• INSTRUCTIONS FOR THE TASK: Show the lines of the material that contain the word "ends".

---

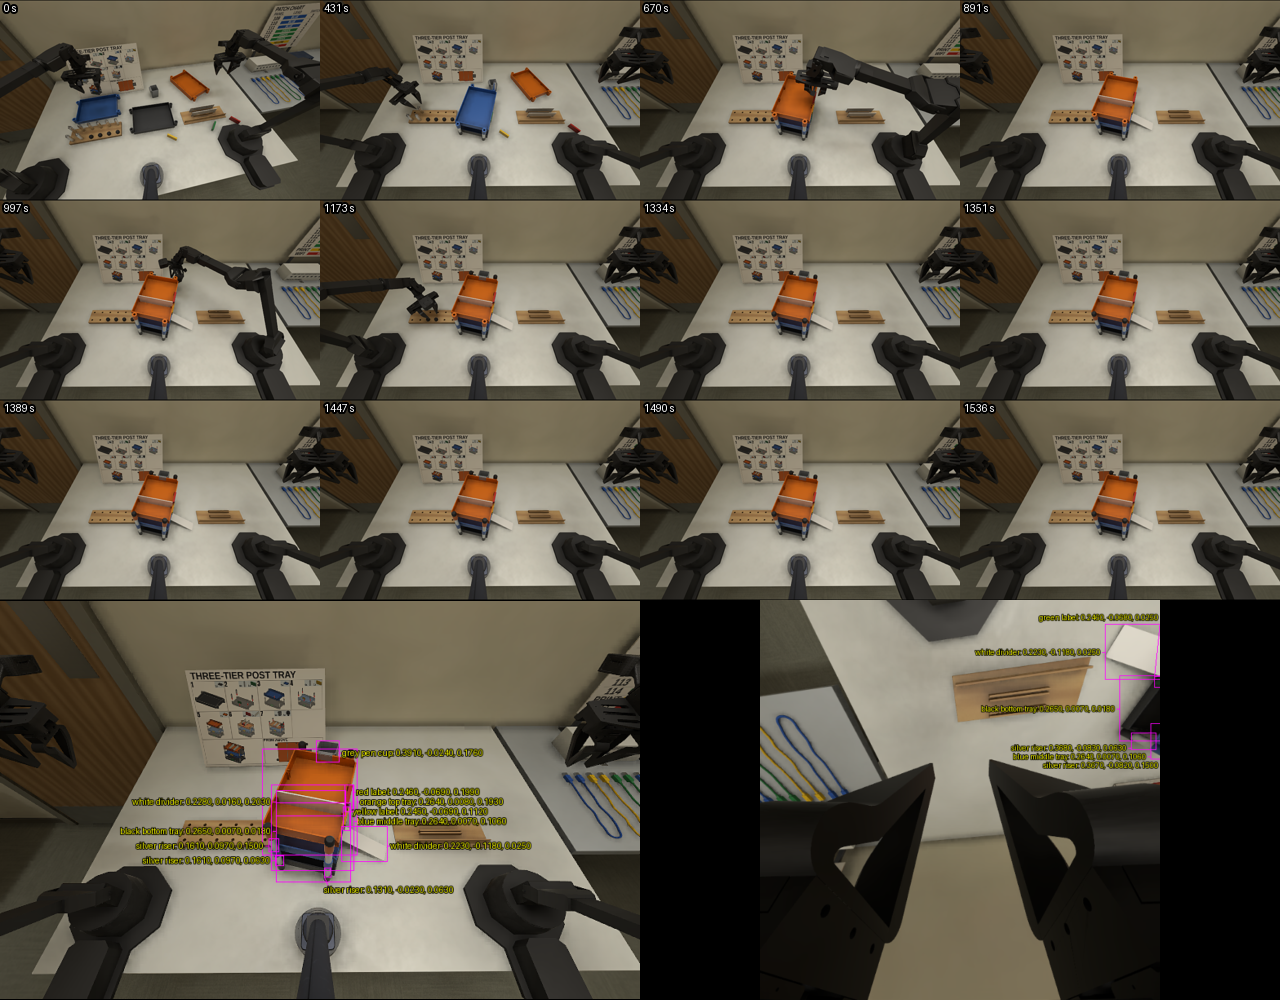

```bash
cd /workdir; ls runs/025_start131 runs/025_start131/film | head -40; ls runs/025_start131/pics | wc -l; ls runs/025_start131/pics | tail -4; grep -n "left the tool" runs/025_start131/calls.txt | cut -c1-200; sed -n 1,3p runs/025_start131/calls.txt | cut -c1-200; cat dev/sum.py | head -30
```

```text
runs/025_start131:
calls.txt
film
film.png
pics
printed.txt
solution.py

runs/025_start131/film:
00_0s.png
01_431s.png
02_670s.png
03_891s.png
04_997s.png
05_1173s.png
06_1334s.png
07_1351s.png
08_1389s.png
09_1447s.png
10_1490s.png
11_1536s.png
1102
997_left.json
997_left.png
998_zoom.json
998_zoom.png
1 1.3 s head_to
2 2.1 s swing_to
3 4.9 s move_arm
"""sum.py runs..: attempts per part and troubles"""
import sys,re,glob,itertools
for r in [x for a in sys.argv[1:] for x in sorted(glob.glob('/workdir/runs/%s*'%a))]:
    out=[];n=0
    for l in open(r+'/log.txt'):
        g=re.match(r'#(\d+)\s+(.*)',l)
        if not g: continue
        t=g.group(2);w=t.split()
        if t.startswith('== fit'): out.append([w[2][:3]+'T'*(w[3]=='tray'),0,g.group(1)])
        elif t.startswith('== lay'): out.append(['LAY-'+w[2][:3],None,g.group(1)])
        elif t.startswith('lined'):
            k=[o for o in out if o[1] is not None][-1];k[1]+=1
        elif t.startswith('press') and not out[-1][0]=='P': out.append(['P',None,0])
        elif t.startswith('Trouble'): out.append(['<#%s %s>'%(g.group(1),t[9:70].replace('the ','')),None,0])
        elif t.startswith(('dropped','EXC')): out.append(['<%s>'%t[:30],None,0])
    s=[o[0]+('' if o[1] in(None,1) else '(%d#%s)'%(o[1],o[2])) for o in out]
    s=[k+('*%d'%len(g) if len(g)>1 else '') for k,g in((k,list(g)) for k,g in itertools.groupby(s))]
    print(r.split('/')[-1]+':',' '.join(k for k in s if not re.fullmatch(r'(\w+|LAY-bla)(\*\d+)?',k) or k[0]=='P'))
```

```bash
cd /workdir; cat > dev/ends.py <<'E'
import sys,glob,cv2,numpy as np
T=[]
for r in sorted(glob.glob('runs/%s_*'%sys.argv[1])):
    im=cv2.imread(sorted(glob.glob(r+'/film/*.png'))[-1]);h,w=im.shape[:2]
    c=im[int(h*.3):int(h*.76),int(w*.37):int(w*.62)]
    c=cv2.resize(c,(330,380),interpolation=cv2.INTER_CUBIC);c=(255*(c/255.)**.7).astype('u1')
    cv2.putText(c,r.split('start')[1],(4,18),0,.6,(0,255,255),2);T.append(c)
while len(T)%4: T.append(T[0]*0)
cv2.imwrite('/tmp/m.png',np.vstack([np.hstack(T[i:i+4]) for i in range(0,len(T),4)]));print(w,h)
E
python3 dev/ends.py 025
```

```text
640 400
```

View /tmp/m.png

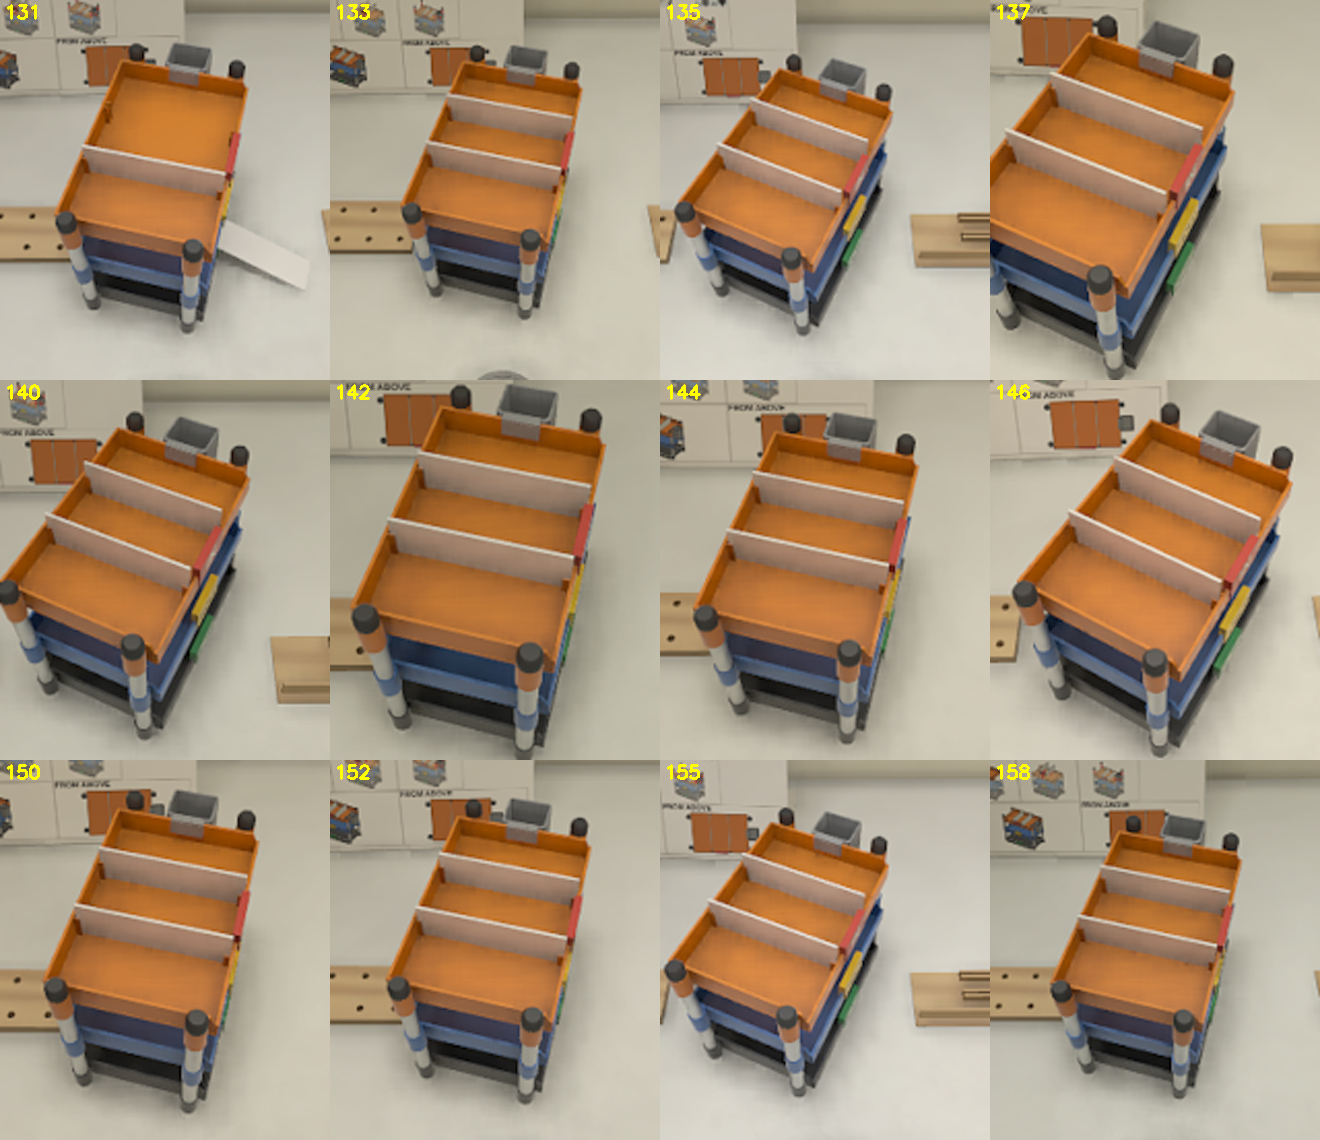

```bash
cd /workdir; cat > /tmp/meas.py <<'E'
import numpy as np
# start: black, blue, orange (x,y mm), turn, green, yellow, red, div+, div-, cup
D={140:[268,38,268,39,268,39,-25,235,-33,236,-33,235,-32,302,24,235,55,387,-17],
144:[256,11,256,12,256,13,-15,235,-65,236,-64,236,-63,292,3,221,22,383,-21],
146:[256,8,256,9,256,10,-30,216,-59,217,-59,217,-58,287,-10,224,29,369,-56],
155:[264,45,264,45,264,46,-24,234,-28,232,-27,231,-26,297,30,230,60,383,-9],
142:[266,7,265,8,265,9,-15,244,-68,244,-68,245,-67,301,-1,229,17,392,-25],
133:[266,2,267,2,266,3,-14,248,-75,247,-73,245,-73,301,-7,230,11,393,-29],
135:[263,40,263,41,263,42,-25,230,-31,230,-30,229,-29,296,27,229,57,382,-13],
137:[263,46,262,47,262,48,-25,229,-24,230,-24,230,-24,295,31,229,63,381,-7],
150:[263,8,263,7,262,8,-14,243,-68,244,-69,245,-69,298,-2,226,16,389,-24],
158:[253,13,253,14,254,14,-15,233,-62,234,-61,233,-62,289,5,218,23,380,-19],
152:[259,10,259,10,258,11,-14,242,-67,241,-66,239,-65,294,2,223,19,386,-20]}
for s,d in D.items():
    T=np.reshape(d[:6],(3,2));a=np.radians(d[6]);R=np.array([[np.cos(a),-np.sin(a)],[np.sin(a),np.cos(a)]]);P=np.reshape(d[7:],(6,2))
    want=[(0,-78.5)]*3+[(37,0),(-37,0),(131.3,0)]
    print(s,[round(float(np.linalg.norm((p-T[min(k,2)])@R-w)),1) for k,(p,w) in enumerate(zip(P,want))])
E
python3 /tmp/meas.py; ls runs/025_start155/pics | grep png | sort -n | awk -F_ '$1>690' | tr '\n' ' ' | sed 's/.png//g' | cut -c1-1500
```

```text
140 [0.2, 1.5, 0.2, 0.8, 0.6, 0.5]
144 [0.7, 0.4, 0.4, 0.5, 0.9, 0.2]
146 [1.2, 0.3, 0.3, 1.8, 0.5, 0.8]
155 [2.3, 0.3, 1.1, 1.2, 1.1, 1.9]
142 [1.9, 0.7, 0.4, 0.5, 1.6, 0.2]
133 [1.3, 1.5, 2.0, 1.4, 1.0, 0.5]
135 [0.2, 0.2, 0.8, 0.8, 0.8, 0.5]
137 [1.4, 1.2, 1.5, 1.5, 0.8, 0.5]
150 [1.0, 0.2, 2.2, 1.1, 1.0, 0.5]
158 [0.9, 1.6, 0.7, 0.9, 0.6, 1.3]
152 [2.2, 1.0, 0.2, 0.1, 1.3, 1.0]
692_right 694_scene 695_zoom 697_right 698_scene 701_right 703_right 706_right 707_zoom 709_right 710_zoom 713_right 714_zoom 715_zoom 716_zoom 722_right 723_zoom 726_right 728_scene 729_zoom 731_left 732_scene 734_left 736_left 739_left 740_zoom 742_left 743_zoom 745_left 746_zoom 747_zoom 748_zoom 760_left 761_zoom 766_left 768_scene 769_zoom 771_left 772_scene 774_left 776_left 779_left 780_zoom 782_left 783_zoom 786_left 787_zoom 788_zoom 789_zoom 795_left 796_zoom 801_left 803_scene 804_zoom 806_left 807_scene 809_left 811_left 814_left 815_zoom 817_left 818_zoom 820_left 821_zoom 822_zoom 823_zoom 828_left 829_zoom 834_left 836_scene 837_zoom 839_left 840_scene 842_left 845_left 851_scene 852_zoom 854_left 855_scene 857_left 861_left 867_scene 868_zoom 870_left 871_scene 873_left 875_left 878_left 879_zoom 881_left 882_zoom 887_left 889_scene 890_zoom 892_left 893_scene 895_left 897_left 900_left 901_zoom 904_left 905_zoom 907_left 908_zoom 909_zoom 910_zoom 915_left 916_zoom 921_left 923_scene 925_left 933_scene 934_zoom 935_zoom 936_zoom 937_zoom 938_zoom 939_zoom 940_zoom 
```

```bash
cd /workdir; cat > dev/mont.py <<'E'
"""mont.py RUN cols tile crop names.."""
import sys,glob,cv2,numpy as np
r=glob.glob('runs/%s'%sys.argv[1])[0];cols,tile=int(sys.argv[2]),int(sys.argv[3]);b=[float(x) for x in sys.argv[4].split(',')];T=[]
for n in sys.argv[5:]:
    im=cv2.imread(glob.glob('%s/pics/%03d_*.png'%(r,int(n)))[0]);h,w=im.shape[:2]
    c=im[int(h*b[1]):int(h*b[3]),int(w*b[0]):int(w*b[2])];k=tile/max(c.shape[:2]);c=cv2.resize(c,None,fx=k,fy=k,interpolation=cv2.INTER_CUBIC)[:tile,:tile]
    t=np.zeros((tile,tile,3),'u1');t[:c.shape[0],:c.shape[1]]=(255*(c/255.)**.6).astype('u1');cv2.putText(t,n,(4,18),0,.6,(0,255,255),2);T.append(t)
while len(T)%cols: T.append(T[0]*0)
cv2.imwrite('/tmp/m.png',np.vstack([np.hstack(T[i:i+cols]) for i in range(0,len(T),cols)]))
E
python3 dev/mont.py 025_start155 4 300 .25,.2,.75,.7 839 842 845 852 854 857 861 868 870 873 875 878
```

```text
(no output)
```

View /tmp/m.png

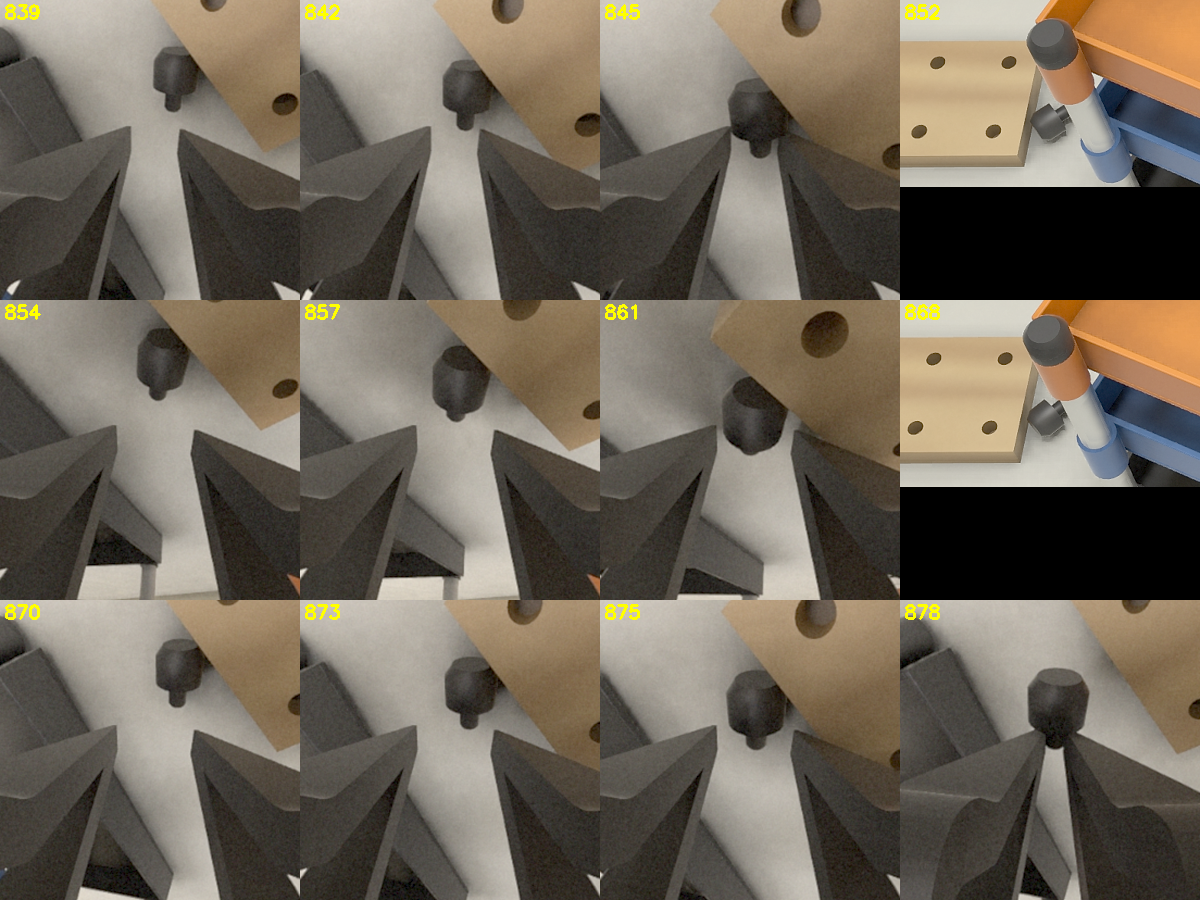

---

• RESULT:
cd /workdir; cat > dev/ends.py <<'E'
python3 dev/ends.py 025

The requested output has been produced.